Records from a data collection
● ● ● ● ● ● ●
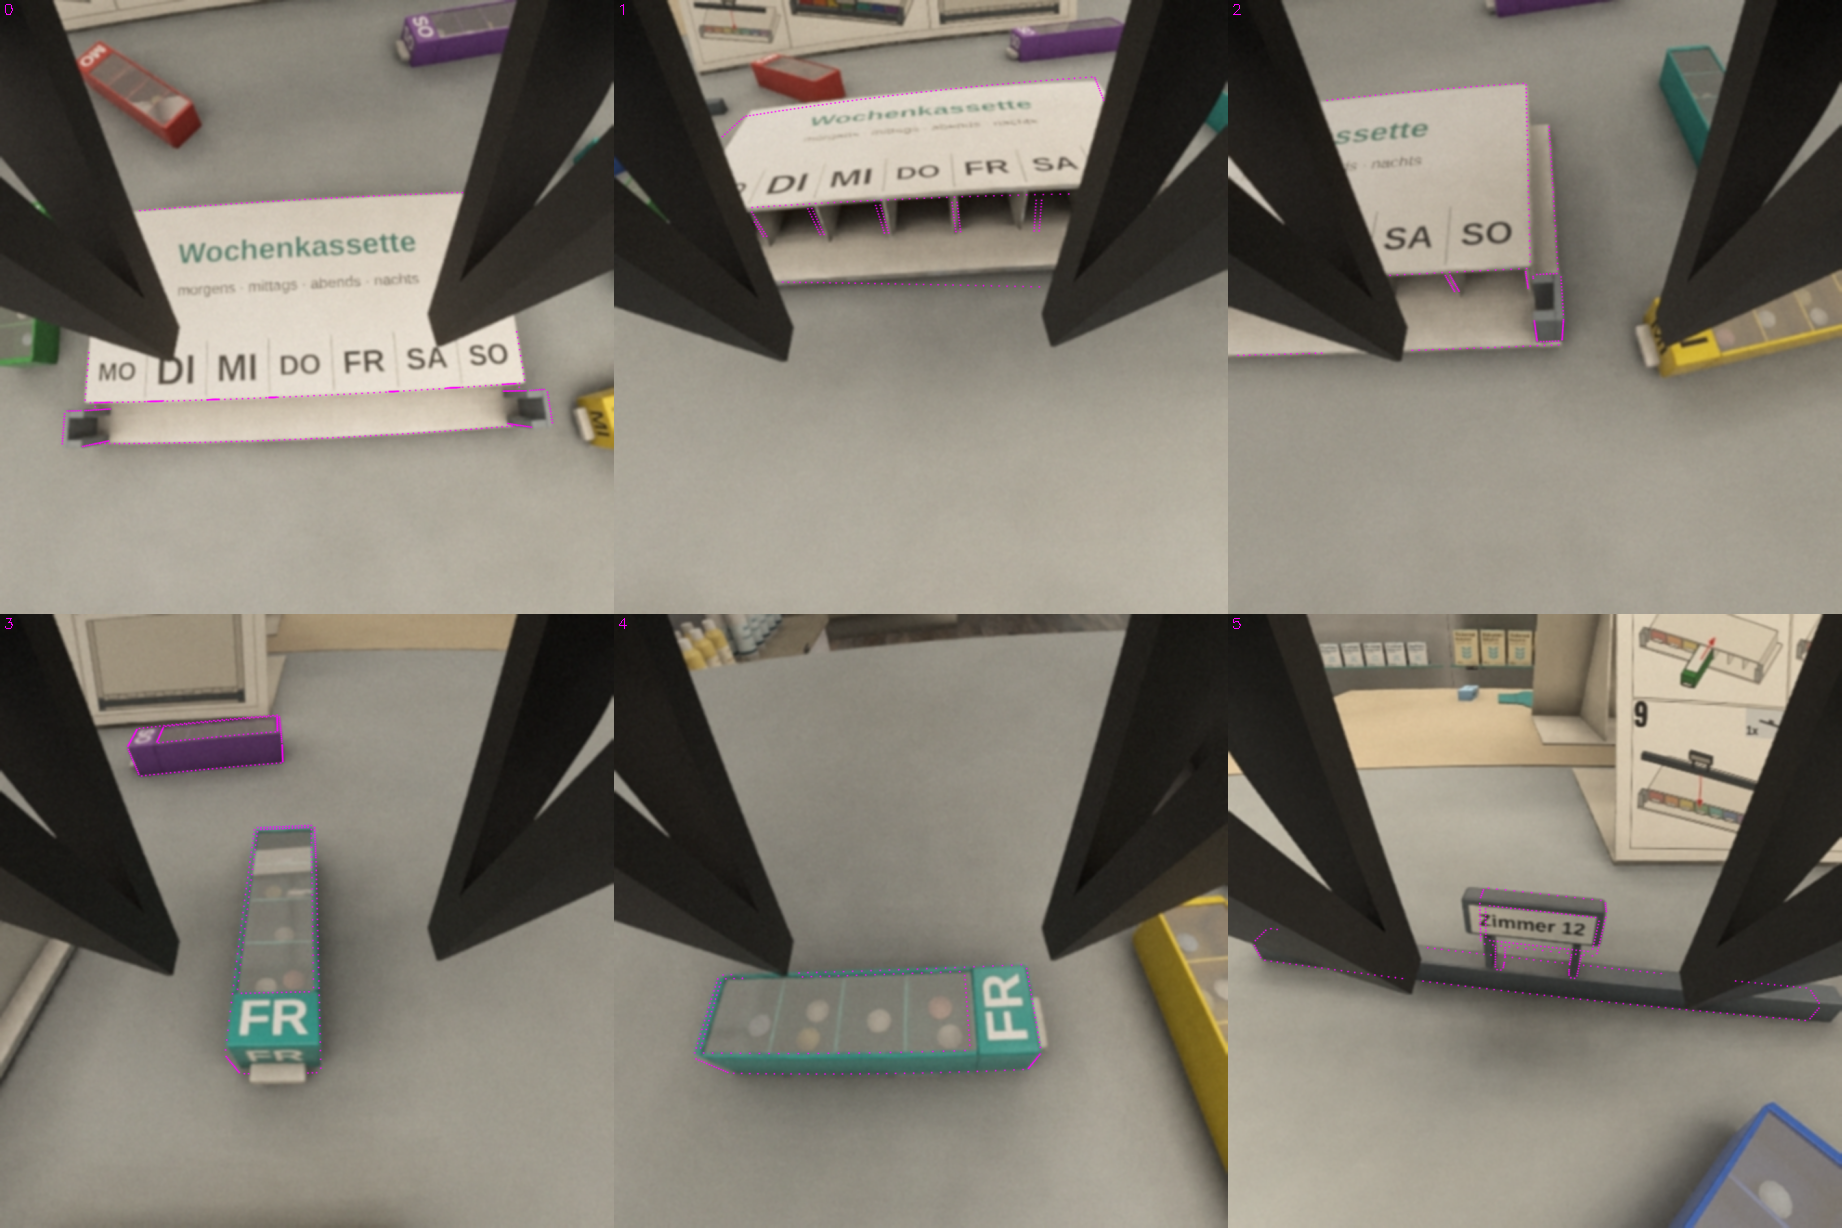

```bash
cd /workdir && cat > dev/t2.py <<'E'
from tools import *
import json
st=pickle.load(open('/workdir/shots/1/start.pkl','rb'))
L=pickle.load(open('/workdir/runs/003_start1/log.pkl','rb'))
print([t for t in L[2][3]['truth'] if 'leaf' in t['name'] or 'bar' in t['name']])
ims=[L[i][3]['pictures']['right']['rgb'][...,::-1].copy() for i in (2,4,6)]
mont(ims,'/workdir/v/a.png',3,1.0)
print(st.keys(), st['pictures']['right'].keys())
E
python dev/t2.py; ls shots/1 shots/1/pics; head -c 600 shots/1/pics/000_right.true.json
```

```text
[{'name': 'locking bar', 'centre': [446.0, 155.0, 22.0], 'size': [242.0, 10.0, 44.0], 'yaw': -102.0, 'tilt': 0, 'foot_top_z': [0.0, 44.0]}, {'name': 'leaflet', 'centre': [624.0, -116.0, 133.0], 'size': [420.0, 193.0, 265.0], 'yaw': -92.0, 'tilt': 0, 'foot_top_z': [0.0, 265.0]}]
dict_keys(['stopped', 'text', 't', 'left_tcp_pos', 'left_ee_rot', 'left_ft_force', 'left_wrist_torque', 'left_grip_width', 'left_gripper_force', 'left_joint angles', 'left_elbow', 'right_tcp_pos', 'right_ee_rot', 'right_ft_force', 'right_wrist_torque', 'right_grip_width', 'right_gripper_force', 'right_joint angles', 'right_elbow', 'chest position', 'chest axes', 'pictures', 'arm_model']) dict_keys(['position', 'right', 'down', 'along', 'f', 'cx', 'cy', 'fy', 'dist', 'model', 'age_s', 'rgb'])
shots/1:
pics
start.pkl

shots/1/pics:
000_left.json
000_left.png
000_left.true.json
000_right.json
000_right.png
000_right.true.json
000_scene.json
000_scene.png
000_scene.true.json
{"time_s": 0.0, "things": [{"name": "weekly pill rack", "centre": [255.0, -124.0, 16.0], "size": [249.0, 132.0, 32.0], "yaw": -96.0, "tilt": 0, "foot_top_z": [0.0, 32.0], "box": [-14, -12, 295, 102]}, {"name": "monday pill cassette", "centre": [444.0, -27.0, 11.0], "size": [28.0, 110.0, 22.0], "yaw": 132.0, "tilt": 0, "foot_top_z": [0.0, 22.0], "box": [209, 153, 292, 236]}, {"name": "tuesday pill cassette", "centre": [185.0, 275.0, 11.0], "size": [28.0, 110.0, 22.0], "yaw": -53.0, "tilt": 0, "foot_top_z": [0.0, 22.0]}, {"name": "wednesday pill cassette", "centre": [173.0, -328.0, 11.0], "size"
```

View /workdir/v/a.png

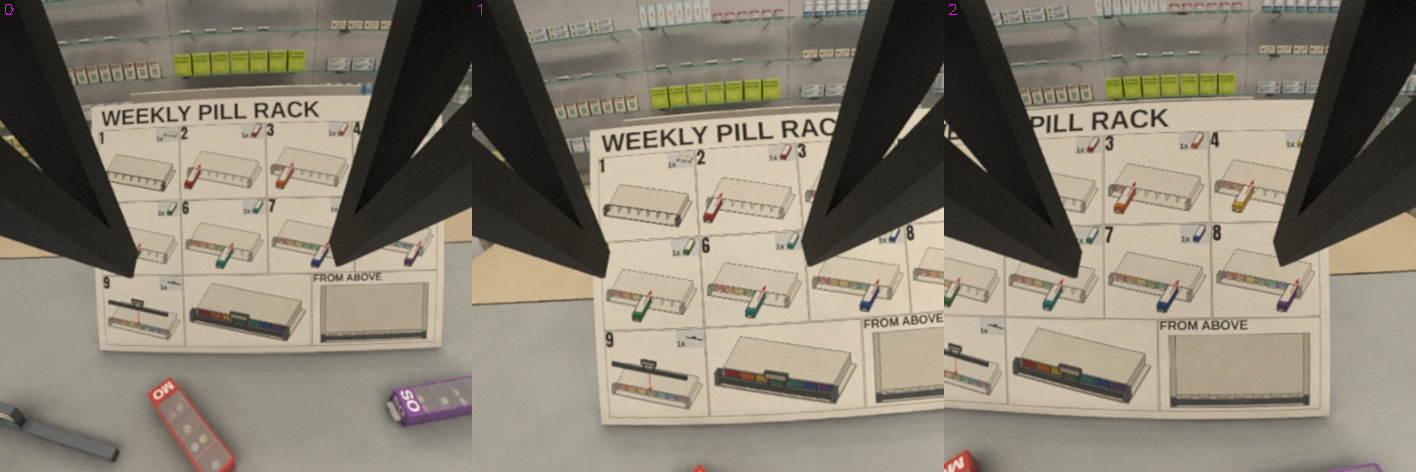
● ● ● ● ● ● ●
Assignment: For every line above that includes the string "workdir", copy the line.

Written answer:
cd /workdir && cat > dev/t2.py <<'E'
st=pickle.load(open('/workdir/shots/1/start.pkl','rb'))
L=pickle.load(open('/workdir/runs/003_start1/log.pkl','rb'))
mont(ims,'/workdir/v/a.png',3,1.0)
View /workdir/v/a.png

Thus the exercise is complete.